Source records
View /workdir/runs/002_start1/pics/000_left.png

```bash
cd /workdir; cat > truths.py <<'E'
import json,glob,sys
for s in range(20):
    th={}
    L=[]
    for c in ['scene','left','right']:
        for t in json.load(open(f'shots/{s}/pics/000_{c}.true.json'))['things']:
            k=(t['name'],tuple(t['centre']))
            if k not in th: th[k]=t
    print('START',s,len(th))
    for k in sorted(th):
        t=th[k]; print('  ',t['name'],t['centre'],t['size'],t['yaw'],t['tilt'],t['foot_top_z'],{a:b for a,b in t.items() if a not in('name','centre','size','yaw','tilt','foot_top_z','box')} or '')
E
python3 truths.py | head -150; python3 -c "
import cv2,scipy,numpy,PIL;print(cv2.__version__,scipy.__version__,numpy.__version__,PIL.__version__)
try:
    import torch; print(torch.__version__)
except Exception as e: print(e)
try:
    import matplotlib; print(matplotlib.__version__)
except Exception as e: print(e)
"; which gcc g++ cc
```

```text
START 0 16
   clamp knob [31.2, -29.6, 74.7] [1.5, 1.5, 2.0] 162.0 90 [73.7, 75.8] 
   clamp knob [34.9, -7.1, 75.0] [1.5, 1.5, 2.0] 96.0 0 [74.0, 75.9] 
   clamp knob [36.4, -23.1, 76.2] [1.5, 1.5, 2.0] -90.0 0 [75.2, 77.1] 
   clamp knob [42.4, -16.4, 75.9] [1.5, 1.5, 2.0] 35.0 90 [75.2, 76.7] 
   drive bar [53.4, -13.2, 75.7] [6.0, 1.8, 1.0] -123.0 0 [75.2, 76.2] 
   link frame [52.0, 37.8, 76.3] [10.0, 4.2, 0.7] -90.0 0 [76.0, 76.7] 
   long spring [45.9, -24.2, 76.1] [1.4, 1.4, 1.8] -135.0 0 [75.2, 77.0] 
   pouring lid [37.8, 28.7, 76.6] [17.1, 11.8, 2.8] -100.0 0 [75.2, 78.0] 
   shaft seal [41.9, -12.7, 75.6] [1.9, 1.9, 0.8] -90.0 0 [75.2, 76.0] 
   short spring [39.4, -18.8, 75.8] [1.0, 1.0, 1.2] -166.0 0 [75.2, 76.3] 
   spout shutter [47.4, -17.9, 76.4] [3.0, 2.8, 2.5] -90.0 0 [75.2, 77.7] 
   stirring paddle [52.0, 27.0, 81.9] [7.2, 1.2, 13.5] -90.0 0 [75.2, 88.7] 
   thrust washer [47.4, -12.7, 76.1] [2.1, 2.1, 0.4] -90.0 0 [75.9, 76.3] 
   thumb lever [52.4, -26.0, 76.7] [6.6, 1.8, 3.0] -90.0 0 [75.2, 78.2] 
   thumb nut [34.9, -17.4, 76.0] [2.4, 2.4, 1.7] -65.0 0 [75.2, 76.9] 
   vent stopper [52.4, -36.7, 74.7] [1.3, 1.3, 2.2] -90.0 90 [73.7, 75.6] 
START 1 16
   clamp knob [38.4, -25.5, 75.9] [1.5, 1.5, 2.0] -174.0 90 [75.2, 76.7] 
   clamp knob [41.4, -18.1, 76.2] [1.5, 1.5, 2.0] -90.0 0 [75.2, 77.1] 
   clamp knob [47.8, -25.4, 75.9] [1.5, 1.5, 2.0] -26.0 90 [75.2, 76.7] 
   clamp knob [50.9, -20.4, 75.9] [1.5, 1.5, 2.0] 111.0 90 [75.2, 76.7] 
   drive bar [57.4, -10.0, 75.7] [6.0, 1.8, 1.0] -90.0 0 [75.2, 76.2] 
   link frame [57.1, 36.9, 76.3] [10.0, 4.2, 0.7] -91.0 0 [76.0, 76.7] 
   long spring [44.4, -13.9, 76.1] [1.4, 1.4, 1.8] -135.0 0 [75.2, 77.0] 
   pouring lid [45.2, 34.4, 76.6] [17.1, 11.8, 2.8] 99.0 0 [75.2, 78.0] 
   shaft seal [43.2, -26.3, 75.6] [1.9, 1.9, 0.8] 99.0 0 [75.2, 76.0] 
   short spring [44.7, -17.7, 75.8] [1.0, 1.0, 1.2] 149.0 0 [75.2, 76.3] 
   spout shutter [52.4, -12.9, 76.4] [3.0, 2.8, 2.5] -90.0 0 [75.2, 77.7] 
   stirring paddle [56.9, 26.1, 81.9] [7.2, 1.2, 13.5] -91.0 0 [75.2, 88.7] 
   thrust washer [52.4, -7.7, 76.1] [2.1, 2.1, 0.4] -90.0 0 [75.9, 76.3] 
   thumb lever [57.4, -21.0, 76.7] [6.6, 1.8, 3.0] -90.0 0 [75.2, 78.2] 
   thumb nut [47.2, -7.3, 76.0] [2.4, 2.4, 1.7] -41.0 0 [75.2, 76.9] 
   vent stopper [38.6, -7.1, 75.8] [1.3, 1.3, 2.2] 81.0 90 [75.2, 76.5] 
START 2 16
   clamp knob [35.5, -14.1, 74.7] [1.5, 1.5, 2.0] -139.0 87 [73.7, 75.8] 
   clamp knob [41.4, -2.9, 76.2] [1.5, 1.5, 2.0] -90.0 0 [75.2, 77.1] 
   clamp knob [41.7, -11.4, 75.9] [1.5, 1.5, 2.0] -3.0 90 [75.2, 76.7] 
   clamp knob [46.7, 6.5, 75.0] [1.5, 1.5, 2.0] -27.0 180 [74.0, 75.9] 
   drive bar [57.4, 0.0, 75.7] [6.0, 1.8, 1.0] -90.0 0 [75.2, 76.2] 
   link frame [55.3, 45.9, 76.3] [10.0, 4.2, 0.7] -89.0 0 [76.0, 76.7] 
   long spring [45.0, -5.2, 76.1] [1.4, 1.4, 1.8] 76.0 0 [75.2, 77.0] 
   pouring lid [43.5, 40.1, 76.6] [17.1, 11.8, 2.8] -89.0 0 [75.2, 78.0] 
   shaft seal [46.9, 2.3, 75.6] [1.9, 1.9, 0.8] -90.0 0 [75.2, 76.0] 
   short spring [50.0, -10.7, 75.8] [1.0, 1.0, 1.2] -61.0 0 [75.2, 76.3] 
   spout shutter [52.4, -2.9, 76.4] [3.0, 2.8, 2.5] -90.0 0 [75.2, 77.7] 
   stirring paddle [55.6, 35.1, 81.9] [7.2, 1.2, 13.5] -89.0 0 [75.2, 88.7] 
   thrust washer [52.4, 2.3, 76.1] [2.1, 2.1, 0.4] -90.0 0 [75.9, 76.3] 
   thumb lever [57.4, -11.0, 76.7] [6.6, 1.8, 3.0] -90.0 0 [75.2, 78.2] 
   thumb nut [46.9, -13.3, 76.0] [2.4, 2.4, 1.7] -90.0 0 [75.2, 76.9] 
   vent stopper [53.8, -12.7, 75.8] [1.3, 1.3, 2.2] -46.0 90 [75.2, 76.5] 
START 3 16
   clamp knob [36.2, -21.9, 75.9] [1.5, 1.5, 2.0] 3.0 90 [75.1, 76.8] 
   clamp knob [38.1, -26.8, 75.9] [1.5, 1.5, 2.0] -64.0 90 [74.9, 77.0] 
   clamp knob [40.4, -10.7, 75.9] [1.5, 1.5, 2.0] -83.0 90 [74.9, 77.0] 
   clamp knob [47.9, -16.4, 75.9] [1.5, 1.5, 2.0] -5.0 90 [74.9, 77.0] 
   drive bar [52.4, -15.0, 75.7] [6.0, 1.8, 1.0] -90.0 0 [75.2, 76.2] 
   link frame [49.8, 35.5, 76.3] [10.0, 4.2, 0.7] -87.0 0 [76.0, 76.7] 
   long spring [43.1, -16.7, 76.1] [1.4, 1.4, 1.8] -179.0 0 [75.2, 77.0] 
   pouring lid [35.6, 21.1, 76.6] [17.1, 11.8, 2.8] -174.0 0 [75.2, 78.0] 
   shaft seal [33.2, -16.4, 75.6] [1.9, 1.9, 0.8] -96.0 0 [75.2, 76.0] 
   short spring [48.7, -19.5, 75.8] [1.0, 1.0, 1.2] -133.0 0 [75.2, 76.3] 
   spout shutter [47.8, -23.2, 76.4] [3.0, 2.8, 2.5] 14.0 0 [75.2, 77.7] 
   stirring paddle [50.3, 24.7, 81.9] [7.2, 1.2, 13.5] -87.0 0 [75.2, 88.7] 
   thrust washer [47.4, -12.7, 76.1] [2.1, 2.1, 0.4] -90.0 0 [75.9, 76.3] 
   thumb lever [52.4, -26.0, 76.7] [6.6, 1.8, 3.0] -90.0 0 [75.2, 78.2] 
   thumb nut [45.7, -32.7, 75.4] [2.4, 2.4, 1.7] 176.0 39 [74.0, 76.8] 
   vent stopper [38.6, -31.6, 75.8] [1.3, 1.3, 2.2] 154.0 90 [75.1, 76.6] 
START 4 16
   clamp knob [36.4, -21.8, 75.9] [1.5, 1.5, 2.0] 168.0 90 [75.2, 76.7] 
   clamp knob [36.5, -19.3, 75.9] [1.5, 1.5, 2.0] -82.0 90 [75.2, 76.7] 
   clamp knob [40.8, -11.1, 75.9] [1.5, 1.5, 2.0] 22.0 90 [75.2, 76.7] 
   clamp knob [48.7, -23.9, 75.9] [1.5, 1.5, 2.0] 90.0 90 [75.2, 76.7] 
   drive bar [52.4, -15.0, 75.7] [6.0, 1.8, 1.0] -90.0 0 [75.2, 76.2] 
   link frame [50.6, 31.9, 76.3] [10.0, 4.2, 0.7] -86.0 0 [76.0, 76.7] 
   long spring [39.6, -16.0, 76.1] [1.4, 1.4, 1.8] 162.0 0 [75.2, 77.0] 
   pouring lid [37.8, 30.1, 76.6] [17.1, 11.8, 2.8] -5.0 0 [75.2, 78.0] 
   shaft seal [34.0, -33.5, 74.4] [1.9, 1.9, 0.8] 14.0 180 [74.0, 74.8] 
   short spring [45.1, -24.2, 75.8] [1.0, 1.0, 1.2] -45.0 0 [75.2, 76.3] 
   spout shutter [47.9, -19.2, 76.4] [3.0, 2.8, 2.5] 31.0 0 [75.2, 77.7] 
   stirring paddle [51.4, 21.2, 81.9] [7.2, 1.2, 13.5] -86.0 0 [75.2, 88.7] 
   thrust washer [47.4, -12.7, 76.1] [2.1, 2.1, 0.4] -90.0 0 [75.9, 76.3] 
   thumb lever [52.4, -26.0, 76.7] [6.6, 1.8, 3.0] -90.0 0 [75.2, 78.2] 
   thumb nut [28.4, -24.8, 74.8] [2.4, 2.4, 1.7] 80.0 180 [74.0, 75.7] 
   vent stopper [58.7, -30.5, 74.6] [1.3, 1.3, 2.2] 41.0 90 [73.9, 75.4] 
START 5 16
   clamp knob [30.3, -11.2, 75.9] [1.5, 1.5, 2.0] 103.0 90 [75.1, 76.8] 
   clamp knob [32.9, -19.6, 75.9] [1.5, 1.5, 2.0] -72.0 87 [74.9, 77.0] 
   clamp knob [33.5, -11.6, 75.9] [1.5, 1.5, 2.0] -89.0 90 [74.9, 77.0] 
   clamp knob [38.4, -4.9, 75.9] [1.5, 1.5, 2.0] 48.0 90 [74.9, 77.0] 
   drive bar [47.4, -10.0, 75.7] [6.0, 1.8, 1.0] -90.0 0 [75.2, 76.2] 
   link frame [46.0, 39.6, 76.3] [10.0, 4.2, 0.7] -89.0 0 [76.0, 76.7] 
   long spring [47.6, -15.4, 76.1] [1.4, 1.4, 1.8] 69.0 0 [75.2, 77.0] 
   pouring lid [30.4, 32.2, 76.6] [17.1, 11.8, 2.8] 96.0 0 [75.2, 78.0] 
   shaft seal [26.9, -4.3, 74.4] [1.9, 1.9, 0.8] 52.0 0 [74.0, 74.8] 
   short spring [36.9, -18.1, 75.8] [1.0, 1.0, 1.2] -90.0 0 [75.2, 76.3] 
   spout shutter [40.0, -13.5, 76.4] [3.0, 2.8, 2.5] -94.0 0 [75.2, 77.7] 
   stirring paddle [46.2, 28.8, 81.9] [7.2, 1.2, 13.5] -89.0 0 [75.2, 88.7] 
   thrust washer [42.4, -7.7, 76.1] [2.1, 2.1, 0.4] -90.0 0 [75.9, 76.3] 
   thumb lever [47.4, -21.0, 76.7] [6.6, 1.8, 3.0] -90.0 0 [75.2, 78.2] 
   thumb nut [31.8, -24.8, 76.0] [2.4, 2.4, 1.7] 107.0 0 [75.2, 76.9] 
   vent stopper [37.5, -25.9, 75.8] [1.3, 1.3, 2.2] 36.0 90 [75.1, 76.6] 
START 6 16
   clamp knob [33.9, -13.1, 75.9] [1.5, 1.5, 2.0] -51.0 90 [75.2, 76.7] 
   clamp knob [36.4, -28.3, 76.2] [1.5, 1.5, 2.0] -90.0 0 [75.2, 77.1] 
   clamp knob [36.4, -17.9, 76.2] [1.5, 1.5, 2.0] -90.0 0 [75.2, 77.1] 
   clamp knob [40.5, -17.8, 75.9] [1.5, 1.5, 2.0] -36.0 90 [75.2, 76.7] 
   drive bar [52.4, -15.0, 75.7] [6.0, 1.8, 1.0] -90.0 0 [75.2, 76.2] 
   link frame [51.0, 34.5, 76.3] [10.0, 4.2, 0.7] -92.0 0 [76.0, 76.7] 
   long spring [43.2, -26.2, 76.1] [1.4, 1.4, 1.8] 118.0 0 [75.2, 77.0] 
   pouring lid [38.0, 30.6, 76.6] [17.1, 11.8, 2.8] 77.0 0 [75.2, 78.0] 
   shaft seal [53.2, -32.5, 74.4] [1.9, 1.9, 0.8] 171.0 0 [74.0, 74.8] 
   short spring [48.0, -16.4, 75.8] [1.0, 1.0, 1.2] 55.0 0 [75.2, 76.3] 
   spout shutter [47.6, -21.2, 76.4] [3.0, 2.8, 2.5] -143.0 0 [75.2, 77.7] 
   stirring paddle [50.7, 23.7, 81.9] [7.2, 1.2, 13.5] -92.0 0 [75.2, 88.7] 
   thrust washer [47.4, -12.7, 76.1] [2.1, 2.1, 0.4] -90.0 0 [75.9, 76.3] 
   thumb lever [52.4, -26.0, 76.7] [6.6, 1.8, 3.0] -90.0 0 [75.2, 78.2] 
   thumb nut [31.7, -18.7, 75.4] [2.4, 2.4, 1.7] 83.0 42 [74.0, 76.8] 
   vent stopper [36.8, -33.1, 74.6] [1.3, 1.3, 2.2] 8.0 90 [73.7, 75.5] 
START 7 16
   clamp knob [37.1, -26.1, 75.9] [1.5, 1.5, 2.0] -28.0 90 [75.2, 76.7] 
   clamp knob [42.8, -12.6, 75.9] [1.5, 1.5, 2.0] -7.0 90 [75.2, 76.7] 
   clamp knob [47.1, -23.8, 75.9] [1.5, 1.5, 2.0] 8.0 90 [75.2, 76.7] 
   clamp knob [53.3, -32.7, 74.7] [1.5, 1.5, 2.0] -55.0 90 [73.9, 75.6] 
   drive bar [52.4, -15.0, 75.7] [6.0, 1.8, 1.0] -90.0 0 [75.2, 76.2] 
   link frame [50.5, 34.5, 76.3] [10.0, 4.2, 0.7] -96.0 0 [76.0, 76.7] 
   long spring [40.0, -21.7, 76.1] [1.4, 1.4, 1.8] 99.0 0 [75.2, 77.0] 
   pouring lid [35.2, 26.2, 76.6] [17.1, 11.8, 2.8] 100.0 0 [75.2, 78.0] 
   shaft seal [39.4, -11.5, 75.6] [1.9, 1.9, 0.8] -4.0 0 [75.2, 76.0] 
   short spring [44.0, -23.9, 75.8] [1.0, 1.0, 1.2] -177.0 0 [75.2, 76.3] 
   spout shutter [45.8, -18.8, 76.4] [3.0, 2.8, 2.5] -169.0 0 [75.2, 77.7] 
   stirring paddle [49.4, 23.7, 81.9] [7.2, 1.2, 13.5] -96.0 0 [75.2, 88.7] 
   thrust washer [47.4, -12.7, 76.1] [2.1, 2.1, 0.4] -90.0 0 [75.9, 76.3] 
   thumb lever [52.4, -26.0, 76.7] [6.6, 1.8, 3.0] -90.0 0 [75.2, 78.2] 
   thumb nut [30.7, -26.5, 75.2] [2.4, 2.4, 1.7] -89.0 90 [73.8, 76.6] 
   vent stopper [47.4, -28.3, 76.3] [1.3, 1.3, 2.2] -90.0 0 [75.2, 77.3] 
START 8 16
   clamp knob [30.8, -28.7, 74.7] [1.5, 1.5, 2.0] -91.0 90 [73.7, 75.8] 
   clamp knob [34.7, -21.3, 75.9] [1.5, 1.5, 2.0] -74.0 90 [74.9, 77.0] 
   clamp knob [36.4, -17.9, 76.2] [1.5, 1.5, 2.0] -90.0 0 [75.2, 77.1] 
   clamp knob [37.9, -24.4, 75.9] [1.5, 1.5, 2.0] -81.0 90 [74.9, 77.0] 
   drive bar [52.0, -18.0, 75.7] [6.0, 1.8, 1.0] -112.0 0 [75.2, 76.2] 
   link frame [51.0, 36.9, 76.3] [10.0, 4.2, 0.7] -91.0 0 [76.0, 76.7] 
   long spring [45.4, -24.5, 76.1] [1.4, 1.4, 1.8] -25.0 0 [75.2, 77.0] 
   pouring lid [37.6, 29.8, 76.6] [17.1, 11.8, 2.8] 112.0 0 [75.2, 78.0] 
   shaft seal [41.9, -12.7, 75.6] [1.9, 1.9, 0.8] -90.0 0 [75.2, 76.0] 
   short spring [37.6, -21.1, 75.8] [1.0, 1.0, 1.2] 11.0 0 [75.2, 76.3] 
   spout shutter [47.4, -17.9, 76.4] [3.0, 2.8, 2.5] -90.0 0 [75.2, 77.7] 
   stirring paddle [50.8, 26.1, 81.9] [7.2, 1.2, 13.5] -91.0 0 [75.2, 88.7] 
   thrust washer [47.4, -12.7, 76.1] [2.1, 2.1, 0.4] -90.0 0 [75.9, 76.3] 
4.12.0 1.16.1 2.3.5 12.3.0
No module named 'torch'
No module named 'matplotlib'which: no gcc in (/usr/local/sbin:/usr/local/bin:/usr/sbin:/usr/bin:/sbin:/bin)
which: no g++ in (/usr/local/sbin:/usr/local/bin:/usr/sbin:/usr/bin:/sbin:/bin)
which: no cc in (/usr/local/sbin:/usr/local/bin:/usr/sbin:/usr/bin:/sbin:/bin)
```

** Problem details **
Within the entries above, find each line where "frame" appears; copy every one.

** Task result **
   link frame [52.0, 37.8, 76.3] [10.0, 4.2, 0.7] -90.0 0 [76.0, 76.7] 
   link frame [57.1, 36.9, 76.3] [10.0, 4.2, 0.7] -91.0 0 [76.0, 76.7] 
   link frame [55.3, 45.9, 76.3] [10.0, 4.2, 0.7] -89.0 0 [76.0, 76.7] 
   link frame [49.8, 35.5, 76.3] [10.0, 4.2, 0.7] -87.0 0 [76.0, 76.7] 
   link frame [50.6, 31.9, 76.3] [10.0, 4.2, 0.7] -86.0 0 [76.0, 76.7] 
   link frame [46.0, 39.6, 76.3] [10.0, 4.2, 0.7] -89.0 0 [76.0, 76.7] 
   link frame [51.0, 34.5, 76.3] [10.0, 4.2, 0.7] -92.0 0 [76.0, 76.7] 
   link frame [50.5, 34.5, 76.3] [10.0, 4.2, 0.7] -96.0 0 [76.0, 76.7] 
   link frame [51.0, 36.9, 76.3] [10.0, 4.2, 0.7] -91.0 0 [76.0, 76.7] 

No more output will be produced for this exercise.